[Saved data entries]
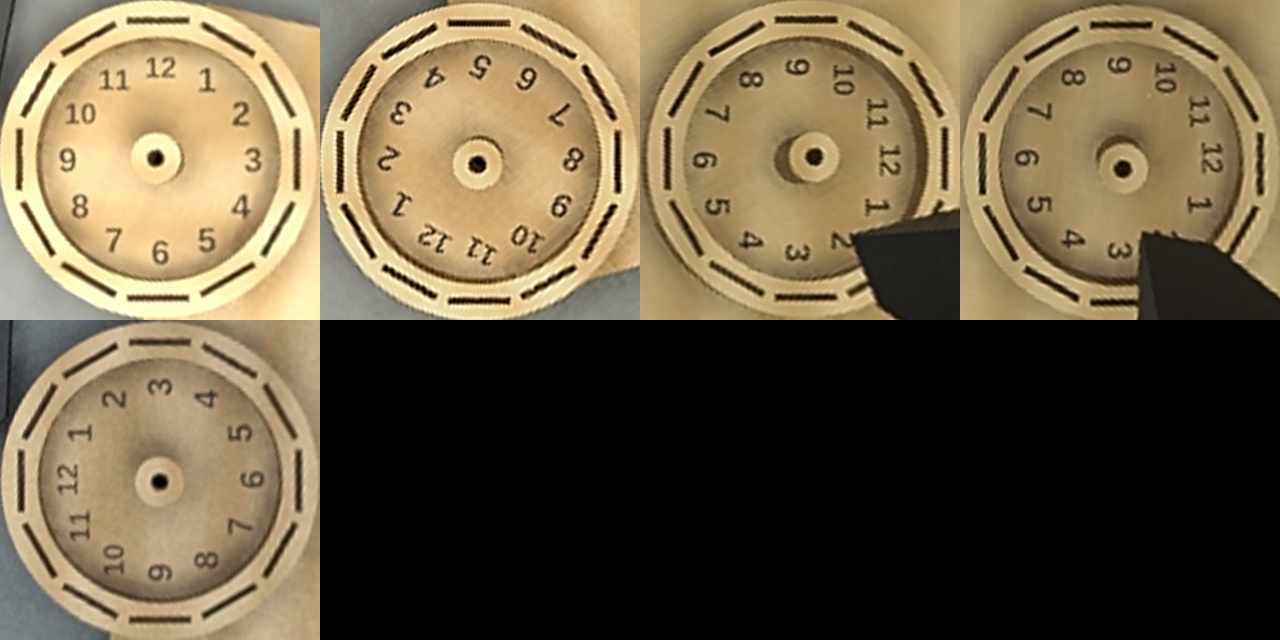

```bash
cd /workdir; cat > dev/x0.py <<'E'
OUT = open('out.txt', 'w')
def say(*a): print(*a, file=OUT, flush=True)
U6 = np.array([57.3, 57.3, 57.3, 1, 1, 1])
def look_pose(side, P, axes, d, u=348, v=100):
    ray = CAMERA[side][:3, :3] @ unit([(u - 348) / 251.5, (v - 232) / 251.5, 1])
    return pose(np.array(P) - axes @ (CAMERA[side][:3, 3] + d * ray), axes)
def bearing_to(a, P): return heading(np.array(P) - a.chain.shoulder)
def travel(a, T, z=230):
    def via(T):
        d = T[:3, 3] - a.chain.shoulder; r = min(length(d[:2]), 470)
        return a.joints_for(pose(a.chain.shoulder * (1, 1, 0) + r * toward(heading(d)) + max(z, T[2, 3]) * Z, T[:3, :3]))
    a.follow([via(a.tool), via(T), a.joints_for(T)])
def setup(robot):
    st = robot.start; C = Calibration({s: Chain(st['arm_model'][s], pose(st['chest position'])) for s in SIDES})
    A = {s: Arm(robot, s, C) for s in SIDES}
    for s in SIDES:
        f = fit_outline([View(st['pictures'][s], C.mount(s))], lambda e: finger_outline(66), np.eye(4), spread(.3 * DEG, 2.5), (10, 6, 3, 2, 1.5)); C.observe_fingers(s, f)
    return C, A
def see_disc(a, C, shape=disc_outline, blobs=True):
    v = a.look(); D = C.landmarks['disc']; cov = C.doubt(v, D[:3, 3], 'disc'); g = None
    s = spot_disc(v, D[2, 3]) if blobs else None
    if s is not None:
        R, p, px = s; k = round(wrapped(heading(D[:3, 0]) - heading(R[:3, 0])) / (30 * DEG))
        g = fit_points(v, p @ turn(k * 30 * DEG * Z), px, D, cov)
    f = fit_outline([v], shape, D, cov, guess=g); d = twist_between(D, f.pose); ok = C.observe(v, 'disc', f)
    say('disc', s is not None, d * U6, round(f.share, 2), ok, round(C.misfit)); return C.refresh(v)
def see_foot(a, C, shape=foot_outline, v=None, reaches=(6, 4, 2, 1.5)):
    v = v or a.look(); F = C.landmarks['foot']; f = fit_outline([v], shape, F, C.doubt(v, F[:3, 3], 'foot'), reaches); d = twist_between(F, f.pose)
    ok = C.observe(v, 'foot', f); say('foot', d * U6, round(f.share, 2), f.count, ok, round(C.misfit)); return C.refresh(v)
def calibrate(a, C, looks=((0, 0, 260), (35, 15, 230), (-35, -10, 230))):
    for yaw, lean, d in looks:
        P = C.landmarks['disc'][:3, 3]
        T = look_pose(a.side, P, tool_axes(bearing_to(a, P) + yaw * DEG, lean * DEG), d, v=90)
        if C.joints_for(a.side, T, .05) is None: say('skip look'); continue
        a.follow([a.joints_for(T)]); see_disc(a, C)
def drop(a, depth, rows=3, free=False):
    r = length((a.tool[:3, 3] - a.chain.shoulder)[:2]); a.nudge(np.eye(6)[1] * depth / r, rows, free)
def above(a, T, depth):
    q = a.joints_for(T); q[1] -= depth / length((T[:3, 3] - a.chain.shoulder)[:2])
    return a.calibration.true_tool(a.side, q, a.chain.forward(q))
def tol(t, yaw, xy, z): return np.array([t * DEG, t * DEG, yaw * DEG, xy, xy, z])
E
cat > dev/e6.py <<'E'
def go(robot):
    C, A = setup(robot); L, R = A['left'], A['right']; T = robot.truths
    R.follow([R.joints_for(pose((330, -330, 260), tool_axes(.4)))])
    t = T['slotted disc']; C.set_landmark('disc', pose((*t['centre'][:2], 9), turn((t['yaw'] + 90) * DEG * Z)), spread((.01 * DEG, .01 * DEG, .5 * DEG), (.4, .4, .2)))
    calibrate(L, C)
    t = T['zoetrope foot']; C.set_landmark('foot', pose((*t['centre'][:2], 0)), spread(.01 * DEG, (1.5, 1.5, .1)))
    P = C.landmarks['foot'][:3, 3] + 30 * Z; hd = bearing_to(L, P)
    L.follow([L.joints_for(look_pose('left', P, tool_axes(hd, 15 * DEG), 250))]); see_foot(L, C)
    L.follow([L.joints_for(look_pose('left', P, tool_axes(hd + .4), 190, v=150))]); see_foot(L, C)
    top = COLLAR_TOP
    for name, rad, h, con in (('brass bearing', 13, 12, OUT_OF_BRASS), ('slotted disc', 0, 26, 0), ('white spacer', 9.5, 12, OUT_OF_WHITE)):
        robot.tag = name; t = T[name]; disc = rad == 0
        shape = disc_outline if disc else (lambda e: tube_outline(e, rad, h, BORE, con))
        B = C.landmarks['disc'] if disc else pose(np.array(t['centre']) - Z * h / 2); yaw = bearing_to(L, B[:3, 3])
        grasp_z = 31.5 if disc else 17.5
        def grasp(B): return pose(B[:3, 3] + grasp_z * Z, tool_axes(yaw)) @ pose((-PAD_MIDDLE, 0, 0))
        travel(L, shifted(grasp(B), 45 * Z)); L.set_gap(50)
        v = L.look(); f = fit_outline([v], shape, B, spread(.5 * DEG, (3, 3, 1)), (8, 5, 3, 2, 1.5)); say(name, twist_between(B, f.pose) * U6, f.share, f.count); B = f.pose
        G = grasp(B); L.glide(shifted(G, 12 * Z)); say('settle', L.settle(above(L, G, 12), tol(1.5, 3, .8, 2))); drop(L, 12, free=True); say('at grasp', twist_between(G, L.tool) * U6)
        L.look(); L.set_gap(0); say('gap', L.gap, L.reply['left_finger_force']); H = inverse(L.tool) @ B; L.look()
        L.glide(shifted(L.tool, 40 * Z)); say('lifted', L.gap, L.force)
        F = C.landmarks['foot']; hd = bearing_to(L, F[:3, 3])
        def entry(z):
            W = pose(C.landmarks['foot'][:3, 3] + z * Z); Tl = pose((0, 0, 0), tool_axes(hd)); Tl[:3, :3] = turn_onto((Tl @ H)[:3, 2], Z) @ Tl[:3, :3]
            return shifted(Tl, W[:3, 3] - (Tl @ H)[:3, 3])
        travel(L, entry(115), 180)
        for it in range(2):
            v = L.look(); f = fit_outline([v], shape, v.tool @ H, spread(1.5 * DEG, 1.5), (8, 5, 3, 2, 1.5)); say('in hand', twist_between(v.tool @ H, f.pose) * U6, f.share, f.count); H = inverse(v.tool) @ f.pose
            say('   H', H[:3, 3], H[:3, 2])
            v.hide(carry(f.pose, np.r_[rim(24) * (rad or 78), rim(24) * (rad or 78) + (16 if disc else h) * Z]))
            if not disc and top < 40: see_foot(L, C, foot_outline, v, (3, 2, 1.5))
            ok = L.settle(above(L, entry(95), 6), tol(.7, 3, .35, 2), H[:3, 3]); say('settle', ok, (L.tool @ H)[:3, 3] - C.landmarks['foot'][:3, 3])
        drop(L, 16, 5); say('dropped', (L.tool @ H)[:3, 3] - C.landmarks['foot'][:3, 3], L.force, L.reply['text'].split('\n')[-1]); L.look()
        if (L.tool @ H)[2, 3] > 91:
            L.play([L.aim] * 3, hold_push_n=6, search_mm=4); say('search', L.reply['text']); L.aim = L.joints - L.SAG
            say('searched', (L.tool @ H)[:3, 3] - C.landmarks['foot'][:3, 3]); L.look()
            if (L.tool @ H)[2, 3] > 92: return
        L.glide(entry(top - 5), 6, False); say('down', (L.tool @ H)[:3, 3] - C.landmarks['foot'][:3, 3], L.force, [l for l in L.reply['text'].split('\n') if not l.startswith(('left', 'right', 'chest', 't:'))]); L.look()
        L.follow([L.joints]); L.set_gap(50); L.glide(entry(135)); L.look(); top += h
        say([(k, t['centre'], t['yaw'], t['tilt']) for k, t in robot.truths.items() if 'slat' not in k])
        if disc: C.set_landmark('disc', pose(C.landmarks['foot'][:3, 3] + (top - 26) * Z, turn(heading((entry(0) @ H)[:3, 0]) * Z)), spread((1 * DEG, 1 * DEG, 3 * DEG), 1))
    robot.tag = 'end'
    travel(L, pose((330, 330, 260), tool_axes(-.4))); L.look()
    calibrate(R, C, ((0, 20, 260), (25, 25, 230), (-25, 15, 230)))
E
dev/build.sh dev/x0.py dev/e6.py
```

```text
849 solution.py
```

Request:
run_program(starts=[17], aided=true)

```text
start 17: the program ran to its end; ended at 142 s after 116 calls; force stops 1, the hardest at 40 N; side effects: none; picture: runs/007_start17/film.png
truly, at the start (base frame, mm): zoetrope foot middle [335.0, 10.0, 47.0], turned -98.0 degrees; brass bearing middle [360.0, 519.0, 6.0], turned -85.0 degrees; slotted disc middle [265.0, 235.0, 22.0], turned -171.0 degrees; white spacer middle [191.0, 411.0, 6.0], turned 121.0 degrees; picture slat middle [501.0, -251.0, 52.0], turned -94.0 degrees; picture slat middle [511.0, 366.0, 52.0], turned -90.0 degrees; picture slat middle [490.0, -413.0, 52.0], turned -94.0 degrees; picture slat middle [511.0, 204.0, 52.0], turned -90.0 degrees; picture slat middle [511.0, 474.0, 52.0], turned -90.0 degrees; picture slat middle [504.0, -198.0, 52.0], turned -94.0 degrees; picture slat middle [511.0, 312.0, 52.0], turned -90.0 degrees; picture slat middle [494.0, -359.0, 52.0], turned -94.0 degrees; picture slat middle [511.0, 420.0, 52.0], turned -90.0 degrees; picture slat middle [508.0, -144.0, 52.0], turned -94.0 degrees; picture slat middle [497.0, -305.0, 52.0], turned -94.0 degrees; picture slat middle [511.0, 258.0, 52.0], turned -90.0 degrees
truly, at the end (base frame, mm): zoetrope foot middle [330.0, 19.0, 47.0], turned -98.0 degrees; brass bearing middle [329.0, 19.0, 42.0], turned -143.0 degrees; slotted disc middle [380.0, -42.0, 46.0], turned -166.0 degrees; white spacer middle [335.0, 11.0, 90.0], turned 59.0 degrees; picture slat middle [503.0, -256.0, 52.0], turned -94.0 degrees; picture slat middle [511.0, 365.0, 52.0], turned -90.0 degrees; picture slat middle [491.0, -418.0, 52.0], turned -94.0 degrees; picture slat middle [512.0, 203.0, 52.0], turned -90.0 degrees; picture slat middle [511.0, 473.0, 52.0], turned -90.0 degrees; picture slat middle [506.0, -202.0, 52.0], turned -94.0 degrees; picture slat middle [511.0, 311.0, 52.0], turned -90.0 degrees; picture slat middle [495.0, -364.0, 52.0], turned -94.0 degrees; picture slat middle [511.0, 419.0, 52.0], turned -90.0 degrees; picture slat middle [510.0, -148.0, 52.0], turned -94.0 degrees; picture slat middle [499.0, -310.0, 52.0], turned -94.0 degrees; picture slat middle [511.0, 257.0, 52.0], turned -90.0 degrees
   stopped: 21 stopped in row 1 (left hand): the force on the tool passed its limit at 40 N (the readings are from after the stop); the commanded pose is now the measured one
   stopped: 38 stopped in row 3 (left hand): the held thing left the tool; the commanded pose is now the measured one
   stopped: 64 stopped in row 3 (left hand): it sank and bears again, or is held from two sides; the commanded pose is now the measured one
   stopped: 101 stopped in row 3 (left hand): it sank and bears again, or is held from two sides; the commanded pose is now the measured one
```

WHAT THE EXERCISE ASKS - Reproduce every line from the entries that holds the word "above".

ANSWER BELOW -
def above(a, T, depth):
        G = grasp(B); L.glide(shifted(G, 12 * Z)); say('settle', L.settle(above(L, G, 12), tol(1.5, 3, .8, 2))); drop(L, 12, free=True); say('at grasp', twist_between(G, L.tool) * U6)
            ok = L.settle(above(L, entry(95), 6), tol(.7, 3, .35, 2), H[:3, 3]); say('settle', ok, (L.tool @ H)[:3, 3] - C.landmarks['foot'][:3, 3])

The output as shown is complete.